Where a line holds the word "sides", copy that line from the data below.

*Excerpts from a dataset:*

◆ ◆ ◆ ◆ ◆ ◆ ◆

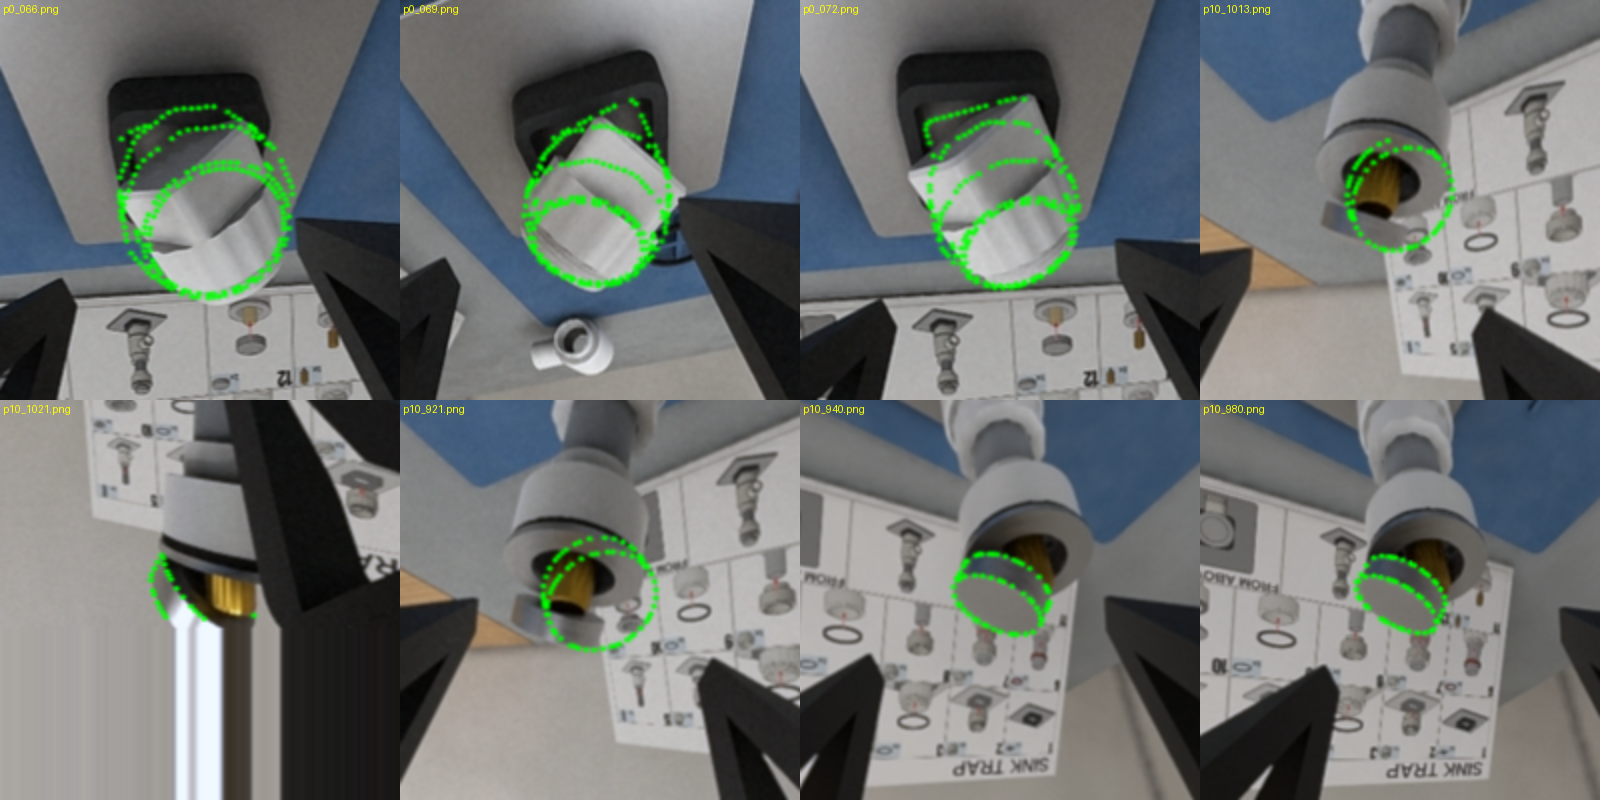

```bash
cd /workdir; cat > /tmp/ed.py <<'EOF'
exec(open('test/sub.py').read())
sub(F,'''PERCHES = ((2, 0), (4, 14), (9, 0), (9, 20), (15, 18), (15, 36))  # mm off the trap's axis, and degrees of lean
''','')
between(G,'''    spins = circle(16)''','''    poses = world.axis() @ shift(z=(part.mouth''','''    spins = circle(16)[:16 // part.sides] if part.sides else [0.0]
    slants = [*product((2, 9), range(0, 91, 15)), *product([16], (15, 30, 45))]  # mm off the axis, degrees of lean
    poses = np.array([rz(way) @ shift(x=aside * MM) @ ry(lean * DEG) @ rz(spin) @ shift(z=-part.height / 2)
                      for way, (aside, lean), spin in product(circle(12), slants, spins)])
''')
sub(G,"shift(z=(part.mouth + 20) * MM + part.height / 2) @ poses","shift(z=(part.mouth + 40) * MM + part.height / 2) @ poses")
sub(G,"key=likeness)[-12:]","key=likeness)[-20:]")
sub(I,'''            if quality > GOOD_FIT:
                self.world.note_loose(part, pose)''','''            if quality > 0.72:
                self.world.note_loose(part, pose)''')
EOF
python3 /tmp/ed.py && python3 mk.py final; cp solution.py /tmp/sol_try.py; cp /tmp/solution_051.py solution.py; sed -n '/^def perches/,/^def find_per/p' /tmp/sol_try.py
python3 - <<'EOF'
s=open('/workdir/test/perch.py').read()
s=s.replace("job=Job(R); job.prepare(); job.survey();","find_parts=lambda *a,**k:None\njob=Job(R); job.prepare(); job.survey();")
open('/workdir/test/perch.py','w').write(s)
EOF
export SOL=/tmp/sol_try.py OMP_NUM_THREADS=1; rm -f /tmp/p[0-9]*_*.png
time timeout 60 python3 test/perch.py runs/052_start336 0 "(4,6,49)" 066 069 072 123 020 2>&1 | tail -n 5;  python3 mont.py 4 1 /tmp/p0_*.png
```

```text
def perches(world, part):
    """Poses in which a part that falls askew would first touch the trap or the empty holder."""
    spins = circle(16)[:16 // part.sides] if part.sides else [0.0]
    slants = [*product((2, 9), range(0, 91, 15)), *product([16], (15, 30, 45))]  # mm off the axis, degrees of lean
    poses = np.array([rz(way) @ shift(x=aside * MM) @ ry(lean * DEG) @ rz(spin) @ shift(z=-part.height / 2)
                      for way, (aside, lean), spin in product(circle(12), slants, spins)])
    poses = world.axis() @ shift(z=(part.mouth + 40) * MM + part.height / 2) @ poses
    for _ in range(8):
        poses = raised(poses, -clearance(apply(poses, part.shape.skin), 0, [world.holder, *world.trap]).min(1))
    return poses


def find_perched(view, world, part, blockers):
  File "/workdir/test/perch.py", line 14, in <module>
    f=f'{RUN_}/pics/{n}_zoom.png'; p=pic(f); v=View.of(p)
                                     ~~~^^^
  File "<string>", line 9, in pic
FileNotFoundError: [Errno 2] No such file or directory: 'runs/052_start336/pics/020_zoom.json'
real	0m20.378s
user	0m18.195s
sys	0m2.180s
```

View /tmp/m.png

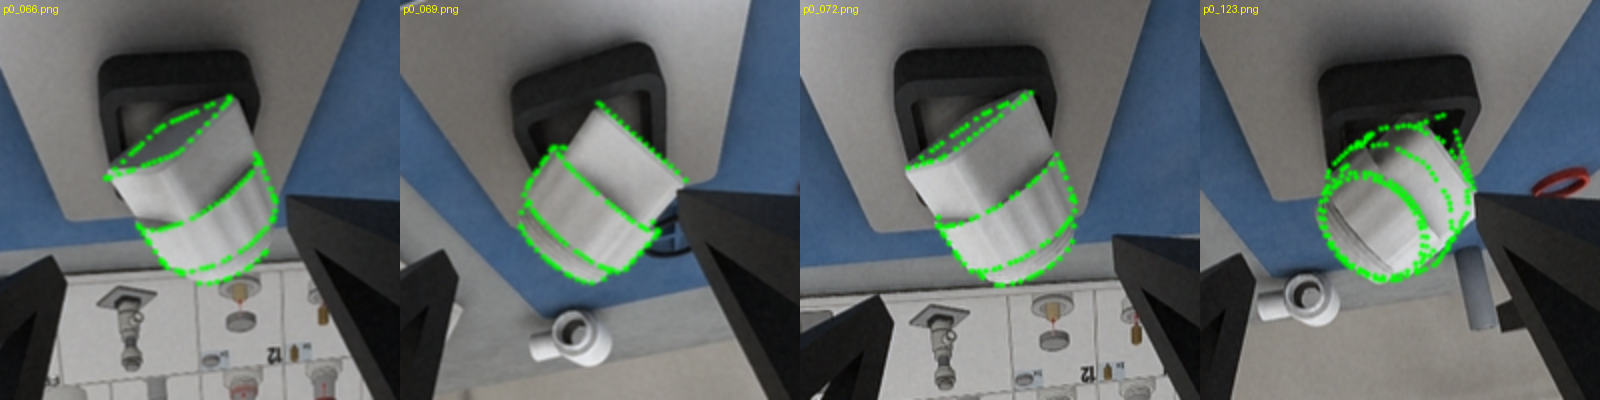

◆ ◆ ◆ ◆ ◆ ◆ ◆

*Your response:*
between(G,'''    spins = circle(16)''','''    poses = world.axis() @ shift(z=(part.mouth''','''    spins = circle(16)[:16 // part.sides] if part.sides else [0.0]
    spins = circle(16)[:16 // part.sides] if part.sides else [0.0]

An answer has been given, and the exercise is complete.